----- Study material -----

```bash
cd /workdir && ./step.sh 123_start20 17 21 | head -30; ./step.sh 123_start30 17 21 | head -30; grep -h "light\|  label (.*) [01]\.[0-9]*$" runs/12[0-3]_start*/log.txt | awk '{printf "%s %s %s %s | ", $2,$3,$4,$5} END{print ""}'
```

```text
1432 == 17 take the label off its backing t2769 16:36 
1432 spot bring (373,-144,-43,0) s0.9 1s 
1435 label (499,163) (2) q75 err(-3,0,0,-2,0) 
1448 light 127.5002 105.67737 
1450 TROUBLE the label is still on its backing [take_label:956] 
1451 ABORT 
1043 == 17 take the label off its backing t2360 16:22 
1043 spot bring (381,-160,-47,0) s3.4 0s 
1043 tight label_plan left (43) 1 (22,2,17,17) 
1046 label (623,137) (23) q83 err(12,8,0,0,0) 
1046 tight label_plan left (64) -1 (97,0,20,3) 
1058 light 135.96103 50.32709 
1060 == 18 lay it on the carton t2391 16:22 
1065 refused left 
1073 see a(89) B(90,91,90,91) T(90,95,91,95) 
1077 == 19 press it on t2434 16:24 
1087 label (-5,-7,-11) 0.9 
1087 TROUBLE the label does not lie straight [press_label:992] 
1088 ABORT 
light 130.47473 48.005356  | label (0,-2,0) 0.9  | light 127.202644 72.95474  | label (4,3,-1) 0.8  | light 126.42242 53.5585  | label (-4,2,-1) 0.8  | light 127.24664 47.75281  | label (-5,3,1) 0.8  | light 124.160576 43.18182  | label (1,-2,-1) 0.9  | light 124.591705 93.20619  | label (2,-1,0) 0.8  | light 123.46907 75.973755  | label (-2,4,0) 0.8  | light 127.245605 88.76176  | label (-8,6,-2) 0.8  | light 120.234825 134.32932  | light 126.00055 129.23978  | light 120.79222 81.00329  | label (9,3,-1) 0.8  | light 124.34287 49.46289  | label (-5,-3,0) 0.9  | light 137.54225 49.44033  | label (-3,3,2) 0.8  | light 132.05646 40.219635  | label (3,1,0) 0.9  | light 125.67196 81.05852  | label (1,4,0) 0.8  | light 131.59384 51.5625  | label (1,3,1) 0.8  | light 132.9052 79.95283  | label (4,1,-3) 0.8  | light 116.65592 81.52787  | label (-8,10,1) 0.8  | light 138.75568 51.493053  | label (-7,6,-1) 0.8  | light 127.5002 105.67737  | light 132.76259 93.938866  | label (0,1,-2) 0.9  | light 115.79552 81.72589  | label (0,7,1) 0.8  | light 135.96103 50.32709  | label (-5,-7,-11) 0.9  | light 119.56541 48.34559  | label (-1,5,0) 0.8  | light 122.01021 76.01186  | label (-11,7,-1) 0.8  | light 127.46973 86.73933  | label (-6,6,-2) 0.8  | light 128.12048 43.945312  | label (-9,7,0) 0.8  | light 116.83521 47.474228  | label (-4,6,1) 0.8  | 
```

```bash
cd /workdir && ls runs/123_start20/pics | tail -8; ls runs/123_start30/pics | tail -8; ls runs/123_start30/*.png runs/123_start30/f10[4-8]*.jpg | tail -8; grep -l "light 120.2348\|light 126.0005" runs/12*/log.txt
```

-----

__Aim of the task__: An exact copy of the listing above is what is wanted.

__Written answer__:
```bash
cd /workdir && ./step.sh 123_start20 17 21 | head -30; ./step.sh 123_start30 17 21 | head -30; grep -h "light\|  label (.*) [01]\.[0-9]*$" runs/12[0-3]_start*/log.txt | awk '{printf "%s %s %s %s | ", $2,$3,$4,$5} END{print ""}'
```

```text
1432 == 17 take the label off its backing t2769 16:36 
1432 spot bring (373,-144,-43,0) s0.9 1s 
1435 label (499,163) (2) q75 err(-3,0,0,-2,0) 
1448 light 127.5002 105.67737 
1450 TROUBLE the label is still on its backing [take_label:956] 
1451 ABORT 
1043 == 17 take the label off its backing t2360 16:22 
1043 spot bring (381,-160,-47,0) s3.4 0s 
1043 tight label_plan left (43) 1 (22,2,17,17) 
1046 label (623,137) (23) q83 err(12,8,0,0,0) 
1046 tight label_plan left (64) -1 (97,0,20,3) 
1058 light 135.96103 50.32709 
1060 == 18 lay it on the carton t2391 16:22 
1065 refused left 
1073 see a(89) B(90,91,90,91) T(90,95,91,95) 
1077 == 19 press it on t2434 16:24 
1087 label (-5,-7,-11) 0.9 
1087 TROUBLE the label does not lie straight [press_label:992] 
1088 ABORT 
light 130.47473 48.005356  | label (0,-2,0) 0.9  | light 127.202644 72.95474  | label (4,3,-1) 0.8  | light 126.42242 53.5585  | label (-4,2,-1) 0.8  | light 127.24664 47.75281  | label (-5,3,1) 0.8  | light 124.160576 43.18182  | label (1,-2,-1) 0.9  | light 124.591705 93.20619  | label (2,-1,0) 0.8  | light 123.46907 75.973755  | label (-2,4,0) 0.8  | light 127.245605 88.76176  | label (-8,6,-2) 0.8  | light 120.234825 134.32932  | light 126.00055 129.23978  | light 120.79222 81.00329  | label (9,3,-1) 0.8  | light 124.34287 49.46289  | label (-5,-3,0) 0.9  | light 137.54225 49.44033  | label (-3,3,2) 0.8  | light 132.05646 40.219635  | label (3,1,0) 0.9  | light 125.67196 81.05852  | label (1,4,0) 0.8  | light 131.59384 51.5625  | label (1,3,1) 0.8  | light 132.9052 79.95283  | label (4,1,-3) 0.8  | light 116.65592 81.52787  | label (-8,10,1) 0.8  | light 138.75568 51.493053  | label (-7,6,-1) 0.8  | light 127.5002 105.67737  | light 132.76259 93.938866  | label (0,1,-2) 0.9  | light 115.79552 81.72589  | label (0,7,1) 0.8  | light 135.96103 50.32709  | label (-5,-7,-11) 0.9  | light 119.56541 48.34559  | label (-1,5,0) 0.8  | light 122.01021 76.01186  | label (-11,7,-1) 0.8  | light 127.46973 86.73933  | label (-6,6,-2) 0.8  | light 128.12048 43.945312  | label (-9,7,0) 0.8  | light 116.83521 47.474228  | label (-4,6,1) 0.8  | 
```

```bash
cd /workdir && ls runs/123_start20/pics | tail -8; ls runs/123_start30/pics | tail -8; ls runs/123_start30/*.png runs/123_start30/f10[4-8]*.jpg | tail -8; grep -l "light 120.2348\|light 126.0005" runs/12*/log.txt
```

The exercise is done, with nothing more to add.